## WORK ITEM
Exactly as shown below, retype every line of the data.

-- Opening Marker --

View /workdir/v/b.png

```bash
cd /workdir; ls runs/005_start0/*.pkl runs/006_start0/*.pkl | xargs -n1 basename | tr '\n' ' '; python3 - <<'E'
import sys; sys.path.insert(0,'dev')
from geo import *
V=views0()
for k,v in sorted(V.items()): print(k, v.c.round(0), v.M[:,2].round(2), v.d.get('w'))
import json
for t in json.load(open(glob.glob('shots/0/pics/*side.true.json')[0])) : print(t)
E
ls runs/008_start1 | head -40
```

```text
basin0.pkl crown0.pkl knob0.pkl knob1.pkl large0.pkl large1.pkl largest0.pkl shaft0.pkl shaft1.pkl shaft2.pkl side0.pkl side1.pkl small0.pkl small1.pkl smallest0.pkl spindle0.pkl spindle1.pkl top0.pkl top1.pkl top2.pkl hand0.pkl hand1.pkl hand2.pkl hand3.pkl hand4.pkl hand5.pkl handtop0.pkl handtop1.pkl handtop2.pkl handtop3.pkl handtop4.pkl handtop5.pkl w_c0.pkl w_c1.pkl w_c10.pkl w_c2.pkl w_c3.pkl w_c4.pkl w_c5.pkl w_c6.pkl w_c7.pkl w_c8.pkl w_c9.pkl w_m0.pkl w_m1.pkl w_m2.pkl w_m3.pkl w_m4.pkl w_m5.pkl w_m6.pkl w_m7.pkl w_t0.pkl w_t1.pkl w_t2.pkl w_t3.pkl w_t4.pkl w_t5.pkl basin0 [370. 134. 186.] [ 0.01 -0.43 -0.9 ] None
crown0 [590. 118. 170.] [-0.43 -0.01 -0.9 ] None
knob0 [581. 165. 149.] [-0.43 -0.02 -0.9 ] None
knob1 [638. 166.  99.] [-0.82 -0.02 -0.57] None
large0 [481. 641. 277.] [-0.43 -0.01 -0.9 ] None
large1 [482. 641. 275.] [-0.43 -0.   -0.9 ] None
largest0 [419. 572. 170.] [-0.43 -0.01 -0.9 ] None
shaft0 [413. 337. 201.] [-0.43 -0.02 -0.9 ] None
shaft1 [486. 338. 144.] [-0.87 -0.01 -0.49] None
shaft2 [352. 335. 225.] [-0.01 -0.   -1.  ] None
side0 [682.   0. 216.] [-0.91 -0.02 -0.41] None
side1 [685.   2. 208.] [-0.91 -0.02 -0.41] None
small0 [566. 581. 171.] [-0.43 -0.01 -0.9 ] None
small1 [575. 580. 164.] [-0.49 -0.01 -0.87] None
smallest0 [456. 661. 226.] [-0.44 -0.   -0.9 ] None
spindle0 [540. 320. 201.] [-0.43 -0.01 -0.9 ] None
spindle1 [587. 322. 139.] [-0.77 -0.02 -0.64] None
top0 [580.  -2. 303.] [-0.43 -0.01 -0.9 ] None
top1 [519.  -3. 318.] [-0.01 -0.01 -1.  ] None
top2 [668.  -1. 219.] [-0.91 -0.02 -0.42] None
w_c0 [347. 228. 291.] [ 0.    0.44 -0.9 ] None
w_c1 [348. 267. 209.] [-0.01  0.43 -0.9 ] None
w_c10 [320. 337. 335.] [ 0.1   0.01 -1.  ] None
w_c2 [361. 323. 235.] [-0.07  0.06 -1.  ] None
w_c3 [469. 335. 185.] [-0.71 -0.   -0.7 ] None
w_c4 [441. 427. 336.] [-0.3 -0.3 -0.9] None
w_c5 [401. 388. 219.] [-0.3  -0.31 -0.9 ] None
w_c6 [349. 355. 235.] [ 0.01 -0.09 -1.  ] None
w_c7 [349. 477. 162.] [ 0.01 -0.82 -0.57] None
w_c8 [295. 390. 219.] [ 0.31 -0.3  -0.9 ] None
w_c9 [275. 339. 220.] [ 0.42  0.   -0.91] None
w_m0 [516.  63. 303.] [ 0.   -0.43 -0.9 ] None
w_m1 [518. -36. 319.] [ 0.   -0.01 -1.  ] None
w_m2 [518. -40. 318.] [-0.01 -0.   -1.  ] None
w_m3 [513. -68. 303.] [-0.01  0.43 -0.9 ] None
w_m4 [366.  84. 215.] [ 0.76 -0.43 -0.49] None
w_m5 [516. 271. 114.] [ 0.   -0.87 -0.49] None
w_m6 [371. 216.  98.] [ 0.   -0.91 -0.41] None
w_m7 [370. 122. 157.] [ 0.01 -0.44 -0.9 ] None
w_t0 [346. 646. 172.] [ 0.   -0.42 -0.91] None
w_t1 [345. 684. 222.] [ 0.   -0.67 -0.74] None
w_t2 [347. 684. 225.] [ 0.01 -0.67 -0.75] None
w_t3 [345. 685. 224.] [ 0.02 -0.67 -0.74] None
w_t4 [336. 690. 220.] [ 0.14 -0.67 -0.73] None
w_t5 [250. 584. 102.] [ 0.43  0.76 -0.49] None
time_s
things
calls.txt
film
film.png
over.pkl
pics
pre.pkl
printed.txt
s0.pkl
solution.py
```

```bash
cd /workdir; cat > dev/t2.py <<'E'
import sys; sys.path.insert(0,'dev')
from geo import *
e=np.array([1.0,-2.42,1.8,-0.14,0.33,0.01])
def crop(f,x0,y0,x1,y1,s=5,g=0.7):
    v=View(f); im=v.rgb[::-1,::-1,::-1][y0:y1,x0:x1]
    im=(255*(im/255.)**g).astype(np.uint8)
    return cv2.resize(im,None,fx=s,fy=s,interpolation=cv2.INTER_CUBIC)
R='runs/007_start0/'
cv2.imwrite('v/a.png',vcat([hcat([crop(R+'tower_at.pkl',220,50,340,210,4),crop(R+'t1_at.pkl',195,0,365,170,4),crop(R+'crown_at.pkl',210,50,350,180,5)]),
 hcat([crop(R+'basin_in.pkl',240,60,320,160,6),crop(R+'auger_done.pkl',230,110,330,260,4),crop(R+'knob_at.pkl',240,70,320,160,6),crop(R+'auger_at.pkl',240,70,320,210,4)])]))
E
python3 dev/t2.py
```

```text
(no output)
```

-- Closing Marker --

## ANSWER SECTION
View /workdir/v/b.png

```bash
cd /workdir; ls runs/005_start0/*.pkl runs/006_start0/*.pkl | xargs -n1 basename | tr '\n' ' '; python3 - <<'E'
import sys; sys.path.insert(0,'dev')
from geo import *
V=views0()
for k,v in sorted(V.items()): print(k, v.c.round(0), v.M[:,2].round(2), v.d.get('w'))
import json
for t in json.load(open(glob.glob('shots/0/pics/*side.true.json')[0])) : print(t)
E
ls runs/008_start1 | head -40
```

```text
basin0.pkl crown0.pkl knob0.pkl knob1.pkl large0.pkl large1.pkl largest0.pkl shaft0.pkl shaft1.pkl shaft2.pkl side0.pkl side1.pkl small0.pkl small1.pkl smallest0.pkl spindle0.pkl spindle1.pkl top0.pkl top1.pkl top2.pkl hand0.pkl hand1.pkl hand2.pkl hand3.pkl hand4.pkl hand5.pkl handtop0.pkl handtop1.pkl handtop2.pkl handtop3.pkl handtop4.pkl handtop5.pkl w_c0.pkl w_c1.pkl w_c10.pkl w_c2.pkl w_c3.pkl w_c4.pkl w_c5.pkl w_c6.pkl w_c7.pkl w_c8.pkl w_c9.pkl w_m0.pkl w_m1.pkl w_m2.pkl w_m3.pkl w_m4.pkl w_m5.pkl w_m6.pkl w_m7.pkl w_t0.pkl w_t1.pkl w_t2.pkl w_t3.pkl w_t4.pkl w_t5.pkl basin0 [370. 134. 186.] [ 0.01 -0.43 -0.9 ] None
crown0 [590. 118. 170.] [-0.43 -0.01 -0.9 ] None
knob0 [581. 165. 149.] [-0.43 -0.02 -0.9 ] None
knob1 [638. 166.  99.] [-0.82 -0.02 -0.57] None
large0 [481. 641. 277.] [-0.43 -0.01 -0.9 ] None
large1 [482. 641. 275.] [-0.43 -0.   -0.9 ] None
largest0 [419. 572. 170.] [-0.43 -0.01 -0.9 ] None
shaft0 [413. 337. 201.] [-0.43 -0.02 -0.9 ] None
shaft1 [486. 338. 144.] [-0.87 -0.01 -0.49] None
shaft2 [352. 335. 225.] [-0.01 -0.   -1.  ] None
side0 [682.   0. 216.] [-0.91 -0.02 -0.41] None
side1 [685.   2. 208.] [-0.91 -0.02 -0.41] None
small0 [566. 581. 171.] [-0.43 -0.01 -0.9 ] None
small1 [575. 580. 164.] [-0.49 -0.01 -0.87] None
smallest0 [456. 661. 226.] [-0.44 -0.   -0.9 ] None
spindle0 [540. 320. 201.] [-0.43 -0.01 -0.9 ] None
spindle1 [587. 322. 139.] [-0.77 -0.02 -0.64] None
top0 [580.  -2. 303.] [-0.43 -0.01 -0.9 ] None
top1 [519.  -3. 318.] [-0.01 -0.01 -1.  ] None
top2 [668.  -1. 219.] [-0.91 -0.02 -0.42] None
w_c0 [347. 228. 291.] [ 0.    0.44 -0.9 ] None
w_c1 [348. 267. 209.] [-0.01  0.43 -0.9 ] None
w_c10 [320. 337. 335.] [ 0.1   0.01 -1.  ] None
w_c2 [361. 323. 235.] [-0.07  0.06 -1.  ] None
w_c3 [469. 335. 185.] [-0.71 -0.   -0.7 ] None
w_c4 [441. 427. 336.] [-0.3 -0.3 -0.9] None
w_c5 [401. 388. 219.] [-0.3  -0.31 -0.9 ] None
w_c6 [349. 355. 235.] [ 0.01 -0.09 -1.  ] None
w_c7 [349. 477. 162.] [ 0.01 -0.82 -0.57] None
w_c8 [295. 390. 219.] [ 0.31 -0.3  -0.9 ] None
w_c9 [275. 339. 220.] [ 0.42  0.   -0.91] None
w_m0 [516.  63. 303.] [ 0.   -0.43 -0.9 ] None
w_m1 [518. -36. 319.] [ 0.   -0.01 -1.  ] None
w_m2 [518. -40. 318.] [-0.01 -0.   -1.  ] None
w_m3 [513. -68. 303.] [-0.01  0.43 -0.9 ] None
w_m4 [366.  84. 215.] [ 0.76 -0.43 -0.49] None
w_m5 [516. 271. 114.] [ 0.   -0.87 -0.49] None
w_m6 [371. 216.  98.] [ 0.   -0.91 -0.41] None
w_m7 [370. 122. 157.] [ 0.01 -0.44 -0.9 ] None
w_t0 [346. 646. 172.] [ 0.   -0.42 -0.91] None
w_t1 [345. 684. 222.] [ 0.   -0.67 -0.74] None
w_t2 [347. 684. 225.] [ 0.01 -0.67 -0.75] None
w_t3 [345. 685. 224.] [ 0.02 -0.67 -0.74] None
w_t4 [336. 690. 220.] [ 0.14 -0.67 -0.73] None
w_t5 [250. 584. 102.] [ 0.43  0.76 -0.49] None
time_s
things
calls.txt
film
film.png
over.pkl
pics
pre.pkl
printed.txt
s0.pkl
solution.py
```

```bash
cd /workdir; cat > dev/t2.py <<'E'
import sys; sys.path.insert(0,'dev')
from geo import *
e=np.array([1.0,-2.42,1.8,-0.14,0.33,0.01])
def crop(f,x0,y0,x1,y1,s=5,g=0.7):
    v=View(f); im=v.rgb[::-1,::-1,::-1][y0:y1,x0:x1]
    im=(255*(im/255.)**g).astype(np.uint8)
    return cv2.resize(im,None,fx=s,fy=s,interpolation=cv2.INTER_CUBIC)
R='runs/007_start0/'
cv2.imwrite('v/a.png',vcat([hcat([crop(R+'tower_at.pkl',220,50,340,210,4),crop(R+'t1_at.pkl',195,0,365,170,4),crop(R+'crown_at.pkl',210,50,350,180,5)]),
 hcat([crop(R+'basin_in.pkl',240,60,320,160,6),crop(R+'auger_done.pkl',230,110,330,260,4),crop(R+'knob_at.pkl',240,70,320,160,6),crop(R+'auger_at.pkl',240,70,320,210,4)])]))
E
python3 dev/t2.py
```

```text
(no output)
```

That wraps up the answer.